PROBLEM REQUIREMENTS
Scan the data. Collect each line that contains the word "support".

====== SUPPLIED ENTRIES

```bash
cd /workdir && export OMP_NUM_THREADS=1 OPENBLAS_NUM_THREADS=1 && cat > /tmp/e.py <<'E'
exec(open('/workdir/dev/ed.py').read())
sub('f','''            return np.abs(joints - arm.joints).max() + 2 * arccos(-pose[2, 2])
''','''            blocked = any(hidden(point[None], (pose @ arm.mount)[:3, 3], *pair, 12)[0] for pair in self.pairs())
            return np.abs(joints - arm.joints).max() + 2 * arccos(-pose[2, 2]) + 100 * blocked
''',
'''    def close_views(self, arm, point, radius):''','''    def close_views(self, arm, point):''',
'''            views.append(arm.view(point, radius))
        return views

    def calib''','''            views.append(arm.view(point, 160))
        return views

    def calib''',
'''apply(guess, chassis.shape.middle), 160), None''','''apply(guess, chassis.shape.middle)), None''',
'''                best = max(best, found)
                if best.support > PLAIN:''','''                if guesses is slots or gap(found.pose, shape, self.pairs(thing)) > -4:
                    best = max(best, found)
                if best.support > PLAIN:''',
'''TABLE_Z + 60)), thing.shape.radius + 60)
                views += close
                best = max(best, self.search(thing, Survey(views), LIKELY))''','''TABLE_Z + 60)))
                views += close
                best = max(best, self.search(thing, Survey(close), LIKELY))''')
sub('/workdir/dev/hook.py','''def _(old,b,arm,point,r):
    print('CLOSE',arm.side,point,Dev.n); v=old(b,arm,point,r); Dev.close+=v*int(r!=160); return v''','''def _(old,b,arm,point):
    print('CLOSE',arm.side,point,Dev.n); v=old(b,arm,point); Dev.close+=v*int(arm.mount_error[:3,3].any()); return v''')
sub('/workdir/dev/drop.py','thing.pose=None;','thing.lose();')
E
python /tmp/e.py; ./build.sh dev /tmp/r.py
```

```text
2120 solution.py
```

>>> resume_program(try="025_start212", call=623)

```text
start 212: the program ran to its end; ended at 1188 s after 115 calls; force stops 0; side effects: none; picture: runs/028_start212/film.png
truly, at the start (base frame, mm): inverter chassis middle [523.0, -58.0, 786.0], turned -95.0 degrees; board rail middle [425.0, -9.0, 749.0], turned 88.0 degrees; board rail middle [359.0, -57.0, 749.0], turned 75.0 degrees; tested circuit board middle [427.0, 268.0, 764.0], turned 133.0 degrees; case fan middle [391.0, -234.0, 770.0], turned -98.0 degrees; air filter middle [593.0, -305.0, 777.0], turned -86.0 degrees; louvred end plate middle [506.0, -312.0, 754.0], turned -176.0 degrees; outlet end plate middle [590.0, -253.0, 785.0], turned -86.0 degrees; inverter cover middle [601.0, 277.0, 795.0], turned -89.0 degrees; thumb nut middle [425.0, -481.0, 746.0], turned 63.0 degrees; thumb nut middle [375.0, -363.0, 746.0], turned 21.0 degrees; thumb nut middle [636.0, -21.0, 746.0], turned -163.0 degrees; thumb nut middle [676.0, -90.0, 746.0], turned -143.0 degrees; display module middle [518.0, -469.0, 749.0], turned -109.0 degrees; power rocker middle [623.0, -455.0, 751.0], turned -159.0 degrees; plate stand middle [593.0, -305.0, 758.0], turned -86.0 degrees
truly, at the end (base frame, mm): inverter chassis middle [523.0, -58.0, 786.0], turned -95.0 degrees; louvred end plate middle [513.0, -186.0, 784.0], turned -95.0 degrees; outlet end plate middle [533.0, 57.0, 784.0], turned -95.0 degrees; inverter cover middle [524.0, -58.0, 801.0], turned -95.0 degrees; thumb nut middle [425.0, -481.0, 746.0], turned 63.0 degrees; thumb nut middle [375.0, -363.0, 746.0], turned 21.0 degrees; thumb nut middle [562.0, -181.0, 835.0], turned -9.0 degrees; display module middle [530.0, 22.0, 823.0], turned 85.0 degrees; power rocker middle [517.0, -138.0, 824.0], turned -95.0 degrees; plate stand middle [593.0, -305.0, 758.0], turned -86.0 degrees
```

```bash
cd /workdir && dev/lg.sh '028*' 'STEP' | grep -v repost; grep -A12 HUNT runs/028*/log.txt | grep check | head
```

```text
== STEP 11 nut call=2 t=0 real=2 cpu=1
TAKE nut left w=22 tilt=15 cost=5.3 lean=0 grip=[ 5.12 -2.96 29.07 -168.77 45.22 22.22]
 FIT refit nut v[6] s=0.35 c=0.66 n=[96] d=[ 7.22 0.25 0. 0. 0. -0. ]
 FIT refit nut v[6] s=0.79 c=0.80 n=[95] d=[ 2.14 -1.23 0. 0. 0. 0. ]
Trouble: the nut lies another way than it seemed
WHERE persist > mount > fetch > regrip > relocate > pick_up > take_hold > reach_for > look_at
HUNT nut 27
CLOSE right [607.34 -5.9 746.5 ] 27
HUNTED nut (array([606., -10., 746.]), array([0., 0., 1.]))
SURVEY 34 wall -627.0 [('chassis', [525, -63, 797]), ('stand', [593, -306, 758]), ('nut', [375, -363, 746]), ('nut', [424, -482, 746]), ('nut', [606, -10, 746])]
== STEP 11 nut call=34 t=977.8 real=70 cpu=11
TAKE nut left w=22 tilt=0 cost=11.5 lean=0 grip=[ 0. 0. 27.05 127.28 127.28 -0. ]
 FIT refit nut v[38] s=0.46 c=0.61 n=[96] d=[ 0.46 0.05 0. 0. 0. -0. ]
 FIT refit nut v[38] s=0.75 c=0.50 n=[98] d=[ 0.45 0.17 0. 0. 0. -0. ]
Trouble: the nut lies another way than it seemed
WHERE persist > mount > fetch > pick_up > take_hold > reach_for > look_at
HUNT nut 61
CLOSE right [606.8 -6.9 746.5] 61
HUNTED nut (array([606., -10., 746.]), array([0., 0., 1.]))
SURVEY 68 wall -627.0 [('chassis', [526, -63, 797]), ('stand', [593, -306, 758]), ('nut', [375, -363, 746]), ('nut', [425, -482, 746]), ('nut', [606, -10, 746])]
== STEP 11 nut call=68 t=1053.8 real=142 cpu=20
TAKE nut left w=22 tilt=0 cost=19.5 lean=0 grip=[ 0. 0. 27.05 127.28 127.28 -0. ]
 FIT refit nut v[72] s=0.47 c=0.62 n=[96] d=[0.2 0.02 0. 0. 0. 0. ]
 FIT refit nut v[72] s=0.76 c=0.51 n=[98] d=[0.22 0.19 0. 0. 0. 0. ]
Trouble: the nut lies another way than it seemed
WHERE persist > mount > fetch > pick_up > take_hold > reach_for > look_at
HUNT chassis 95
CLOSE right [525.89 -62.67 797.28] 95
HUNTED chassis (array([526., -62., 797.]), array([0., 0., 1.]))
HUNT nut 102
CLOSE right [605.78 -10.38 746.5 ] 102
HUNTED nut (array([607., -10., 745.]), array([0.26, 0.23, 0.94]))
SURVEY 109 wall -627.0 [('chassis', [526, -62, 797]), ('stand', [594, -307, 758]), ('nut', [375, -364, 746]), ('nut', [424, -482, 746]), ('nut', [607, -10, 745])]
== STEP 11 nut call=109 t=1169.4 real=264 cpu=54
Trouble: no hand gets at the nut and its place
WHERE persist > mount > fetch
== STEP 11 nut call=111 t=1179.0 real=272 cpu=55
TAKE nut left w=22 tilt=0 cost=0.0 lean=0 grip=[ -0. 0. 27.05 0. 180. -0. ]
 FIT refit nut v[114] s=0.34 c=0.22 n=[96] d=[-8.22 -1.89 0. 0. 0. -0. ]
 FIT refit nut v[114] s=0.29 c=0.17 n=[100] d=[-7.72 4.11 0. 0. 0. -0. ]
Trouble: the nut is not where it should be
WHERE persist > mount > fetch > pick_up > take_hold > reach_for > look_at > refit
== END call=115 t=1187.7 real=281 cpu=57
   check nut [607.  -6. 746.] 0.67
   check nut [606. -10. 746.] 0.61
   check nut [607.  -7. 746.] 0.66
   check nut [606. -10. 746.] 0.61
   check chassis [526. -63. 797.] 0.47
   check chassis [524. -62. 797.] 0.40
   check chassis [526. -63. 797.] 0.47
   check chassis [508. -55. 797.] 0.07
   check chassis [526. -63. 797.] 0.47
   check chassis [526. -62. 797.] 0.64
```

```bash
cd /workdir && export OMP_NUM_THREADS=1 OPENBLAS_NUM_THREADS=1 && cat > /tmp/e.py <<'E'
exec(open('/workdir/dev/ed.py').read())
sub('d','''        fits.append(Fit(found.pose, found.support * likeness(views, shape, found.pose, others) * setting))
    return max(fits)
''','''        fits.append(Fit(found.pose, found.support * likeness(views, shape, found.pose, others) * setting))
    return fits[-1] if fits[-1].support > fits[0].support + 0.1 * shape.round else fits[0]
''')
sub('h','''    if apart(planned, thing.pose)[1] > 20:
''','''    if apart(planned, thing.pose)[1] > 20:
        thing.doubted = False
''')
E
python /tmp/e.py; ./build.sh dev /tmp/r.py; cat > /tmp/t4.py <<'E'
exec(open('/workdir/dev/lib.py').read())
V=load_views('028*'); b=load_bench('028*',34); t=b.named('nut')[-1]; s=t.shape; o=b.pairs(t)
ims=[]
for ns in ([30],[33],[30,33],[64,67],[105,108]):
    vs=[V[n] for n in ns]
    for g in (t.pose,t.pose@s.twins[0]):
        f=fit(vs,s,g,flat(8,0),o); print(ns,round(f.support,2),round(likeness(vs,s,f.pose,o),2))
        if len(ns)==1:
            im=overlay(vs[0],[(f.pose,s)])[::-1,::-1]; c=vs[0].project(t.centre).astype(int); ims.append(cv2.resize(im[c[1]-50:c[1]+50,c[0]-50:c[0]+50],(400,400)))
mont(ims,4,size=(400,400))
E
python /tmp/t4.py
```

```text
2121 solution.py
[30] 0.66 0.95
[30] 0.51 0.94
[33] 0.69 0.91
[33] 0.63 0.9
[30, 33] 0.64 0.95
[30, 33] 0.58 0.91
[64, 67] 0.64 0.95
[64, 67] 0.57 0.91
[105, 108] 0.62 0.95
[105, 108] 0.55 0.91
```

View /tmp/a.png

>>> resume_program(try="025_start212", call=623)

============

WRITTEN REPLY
                if best.support > PLAIN:''','''                if guesses is slots or gap(found.pose, shape, self.pairs(thing)) > -4:
                if best.support > PLAIN:''',
sub('d','''        fits.append(Fit(found.pose, found.support * likeness(views, shape, found.pose, others) * setting))
''','''        fits.append(Fit(found.pose, found.support * likeness(views, shape, found.pose, others) * setting))
    return fits[-1] if fits[-1].support > fits[0].support + 0.1 * shape.round else fits[0]
        f=fit(vs,s,g,flat(8,0),o); print(ns,round(f.support,2),round(likeness(vs,s,f.pose,o),2))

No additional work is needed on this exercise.